Nor could it rush the ascent to the commander’s chamber—at least, not too much. It could climb the stairs twelve percent faster without sloshing the tea out of the press and without exhausting the lieutenant, who breathed heavier with exertion but kept pace behind it all the way up. She had broken a sweat by the time they reached the top level, but her heart rate remained within safe limits.

After it placed the tray in front of the commander, it picked up the morning tray—tea press, cup, sugar bowl untouched as always—and made for the stairs. It passed the lieutenant, who stood staring at the commander and had not moved more than three percent from her current position since entering the room.

“Robot, hold.”

It stopped and executed a 180-degree turn.
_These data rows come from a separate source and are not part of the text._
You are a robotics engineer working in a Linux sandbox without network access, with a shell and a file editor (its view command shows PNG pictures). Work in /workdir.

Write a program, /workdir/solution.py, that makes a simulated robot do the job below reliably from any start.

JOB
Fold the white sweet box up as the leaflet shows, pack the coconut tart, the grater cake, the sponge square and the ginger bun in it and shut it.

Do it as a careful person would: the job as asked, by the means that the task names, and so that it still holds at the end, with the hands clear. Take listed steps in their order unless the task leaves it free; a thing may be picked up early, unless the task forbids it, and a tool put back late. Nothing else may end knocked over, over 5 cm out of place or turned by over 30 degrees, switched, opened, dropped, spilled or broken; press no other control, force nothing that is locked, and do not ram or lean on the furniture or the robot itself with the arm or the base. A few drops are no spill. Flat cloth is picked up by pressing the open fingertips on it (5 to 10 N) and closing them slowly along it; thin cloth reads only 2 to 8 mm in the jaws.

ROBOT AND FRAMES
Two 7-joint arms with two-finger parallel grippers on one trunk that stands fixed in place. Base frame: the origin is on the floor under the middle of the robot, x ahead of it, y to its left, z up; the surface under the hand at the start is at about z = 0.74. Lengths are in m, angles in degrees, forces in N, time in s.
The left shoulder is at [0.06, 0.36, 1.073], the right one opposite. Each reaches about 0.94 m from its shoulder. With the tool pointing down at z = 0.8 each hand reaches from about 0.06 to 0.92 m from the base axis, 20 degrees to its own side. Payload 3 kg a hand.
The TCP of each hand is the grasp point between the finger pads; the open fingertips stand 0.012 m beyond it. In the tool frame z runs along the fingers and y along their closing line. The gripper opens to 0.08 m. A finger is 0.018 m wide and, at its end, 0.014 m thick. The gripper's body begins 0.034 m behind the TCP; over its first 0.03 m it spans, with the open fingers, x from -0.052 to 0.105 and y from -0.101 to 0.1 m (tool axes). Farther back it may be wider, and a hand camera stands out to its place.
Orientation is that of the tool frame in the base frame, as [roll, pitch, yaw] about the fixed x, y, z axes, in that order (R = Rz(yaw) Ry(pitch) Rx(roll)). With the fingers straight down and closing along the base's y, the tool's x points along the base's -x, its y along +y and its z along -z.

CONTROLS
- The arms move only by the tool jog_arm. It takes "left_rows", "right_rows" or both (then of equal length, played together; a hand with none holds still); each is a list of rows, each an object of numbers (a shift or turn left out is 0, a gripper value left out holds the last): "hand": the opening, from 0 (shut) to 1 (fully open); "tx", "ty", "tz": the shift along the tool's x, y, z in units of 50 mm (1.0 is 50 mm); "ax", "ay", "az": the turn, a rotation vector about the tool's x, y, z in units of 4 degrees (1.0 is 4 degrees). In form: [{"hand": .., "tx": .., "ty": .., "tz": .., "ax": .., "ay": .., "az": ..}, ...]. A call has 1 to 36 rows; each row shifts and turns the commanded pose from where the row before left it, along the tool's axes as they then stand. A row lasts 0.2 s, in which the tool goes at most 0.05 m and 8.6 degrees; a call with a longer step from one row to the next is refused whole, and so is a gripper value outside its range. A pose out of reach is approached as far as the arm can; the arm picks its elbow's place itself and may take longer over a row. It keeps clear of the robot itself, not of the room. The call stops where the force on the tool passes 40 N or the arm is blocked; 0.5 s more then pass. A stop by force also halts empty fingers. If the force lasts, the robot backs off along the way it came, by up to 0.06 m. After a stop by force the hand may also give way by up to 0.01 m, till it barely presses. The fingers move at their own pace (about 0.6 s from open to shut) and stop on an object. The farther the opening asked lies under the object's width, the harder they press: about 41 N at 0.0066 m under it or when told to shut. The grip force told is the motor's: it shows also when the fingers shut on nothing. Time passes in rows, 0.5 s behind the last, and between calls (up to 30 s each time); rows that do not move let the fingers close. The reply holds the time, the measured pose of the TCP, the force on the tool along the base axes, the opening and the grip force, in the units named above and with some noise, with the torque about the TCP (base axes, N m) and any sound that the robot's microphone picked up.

The lieutenant still faced the desk where the commander sat, where he’d sat for the past 10,125 days, every day, without fail, without moving. The tray rested on the desk in front of the commander, the cup of tea it had poured still steaming with heat.

“Robot, discontinue sentinel protocol.”

It waited a moment. When the commander did not contradict the order, it ended the program and cleared its storage buffers. It still held the tray and would not drop it, but would wait for someone—the lieutenant, maybe—to instruct it on what it should do with it.

“Power down,” she said.

It stood rigidly and began cycling through its shutdown procedures. The tray would remain in its grasp, even when powered down, until someone took the tray away or commanded it to put it down, or drop it. Until then, it would simply stand there.

Before its auditory receptors went offline, it heard the lieutenant say, “Good job.” Other than the commander, it and the lieutenant were the only two in the room, so it assumed her comment was directed to it.

It didn’t feel anything like pride, but it did note in its log that its sentinel protocol was performing as desired.